Protecting incarcerated women-Prison Reform


  • That a mother and child are inseparable is a truism. Odisha’s prisons validate it, but for a different reason. Here is why.
  • Forty-six children, aged between one month and six years, now live in prisons with their mothers, who are serving sentences for crimes from murder to kidnapping to drug dealing. Of the 25 girls and 21 boys, many are old enough to go to school. But they don’t.

Supreme Court Guidelines:

  • Cases of women prisoners with children should be disposed of expeditiously.
  • According to the SC guidelines, children below three years shall be allowed in crèche and those between two and three years should be looked after in nursery.
  • The prison authorities should run crèche and nursery outside the prison premises.
  • Small children should not be kept in sub-jails unless facilities are ensured for their biological, psychological and social growth.

India and World View:

  • In most parts of the world, including India, there are prisons exclusively for women. Tamil Nadu has some, with one recent estimate putting their current occupancy at 25%. Creches for children up to the age of 3 and nurseries for children up to 6 years are available. Older children are entrusted to relatives or voluntary organisations. 
  • In the West, the U.S. has the most acute problem. The same study suggested that the U.S. has a third of all women prisoners in the world; about 60% of them have children under 18 years. 
  • The European Prison Rules have been modified to make treatment of prisoners in all member-nations more civilised.
  • The World Health Organisation in particular has expressed concern over the reproductive health of women prisoners and the absence of maternal education during pregnancy.

A case for compassion

 Go for it before reading this article- “46 children are behind bars in Odisha, for no crime of theirs” (The Hindu, May 19, 2018), must focus attention on the status of women prisoners and their children remaining with them during detention.

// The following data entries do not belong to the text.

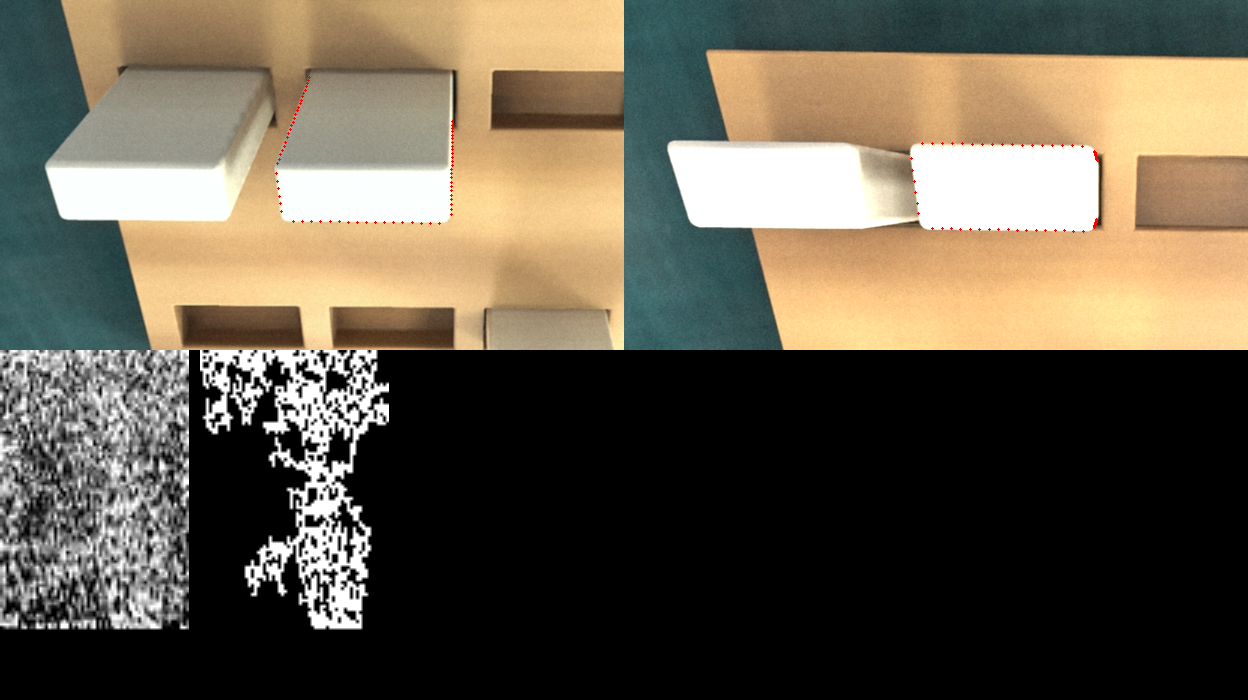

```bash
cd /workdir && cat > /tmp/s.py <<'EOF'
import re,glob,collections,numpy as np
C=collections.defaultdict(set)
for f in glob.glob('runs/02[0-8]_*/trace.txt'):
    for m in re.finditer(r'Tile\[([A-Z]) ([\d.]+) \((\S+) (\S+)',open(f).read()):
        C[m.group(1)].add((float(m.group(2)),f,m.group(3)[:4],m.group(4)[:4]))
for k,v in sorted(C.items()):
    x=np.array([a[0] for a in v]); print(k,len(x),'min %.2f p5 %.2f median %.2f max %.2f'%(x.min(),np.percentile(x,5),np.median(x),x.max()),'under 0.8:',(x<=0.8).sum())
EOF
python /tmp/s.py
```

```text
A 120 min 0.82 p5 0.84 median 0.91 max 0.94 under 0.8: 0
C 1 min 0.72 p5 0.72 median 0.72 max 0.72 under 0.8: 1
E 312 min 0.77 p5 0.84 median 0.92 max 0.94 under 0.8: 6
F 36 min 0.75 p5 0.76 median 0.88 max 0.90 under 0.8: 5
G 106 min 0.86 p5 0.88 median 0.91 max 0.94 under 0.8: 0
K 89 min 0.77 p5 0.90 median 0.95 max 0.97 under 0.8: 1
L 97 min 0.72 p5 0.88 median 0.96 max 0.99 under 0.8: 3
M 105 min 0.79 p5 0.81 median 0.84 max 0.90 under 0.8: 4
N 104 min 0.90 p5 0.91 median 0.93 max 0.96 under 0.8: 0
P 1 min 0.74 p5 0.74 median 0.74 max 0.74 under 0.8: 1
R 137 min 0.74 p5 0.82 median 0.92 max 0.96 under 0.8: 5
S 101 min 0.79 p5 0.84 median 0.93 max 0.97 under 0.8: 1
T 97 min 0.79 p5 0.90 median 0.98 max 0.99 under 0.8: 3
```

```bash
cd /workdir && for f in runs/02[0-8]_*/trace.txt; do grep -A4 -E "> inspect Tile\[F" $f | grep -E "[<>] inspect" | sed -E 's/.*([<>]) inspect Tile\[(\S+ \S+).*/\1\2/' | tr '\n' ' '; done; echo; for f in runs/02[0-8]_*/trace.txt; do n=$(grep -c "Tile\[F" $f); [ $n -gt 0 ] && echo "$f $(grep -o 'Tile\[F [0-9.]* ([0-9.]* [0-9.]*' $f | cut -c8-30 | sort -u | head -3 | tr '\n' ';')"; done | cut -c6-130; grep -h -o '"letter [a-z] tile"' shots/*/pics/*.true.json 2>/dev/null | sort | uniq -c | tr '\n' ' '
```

  • Crime data show that there is a high rate of simple thefts among women prisoners.
  • In the case of non-violent women offenders, community service should be the main option for reform.
  • A jail term should be the last resort.
  • Once detained, a woman prisoner not only deserves compassion but should also be given standards of facilities more liberal than for men.
  • We may have to go a step further if a prisoner has children living with her in prison.
  • It is the fundamental duty of the state to do everything possible to see to their physical and emotional needs.


For criminal justice policy makers, there are now three challenges.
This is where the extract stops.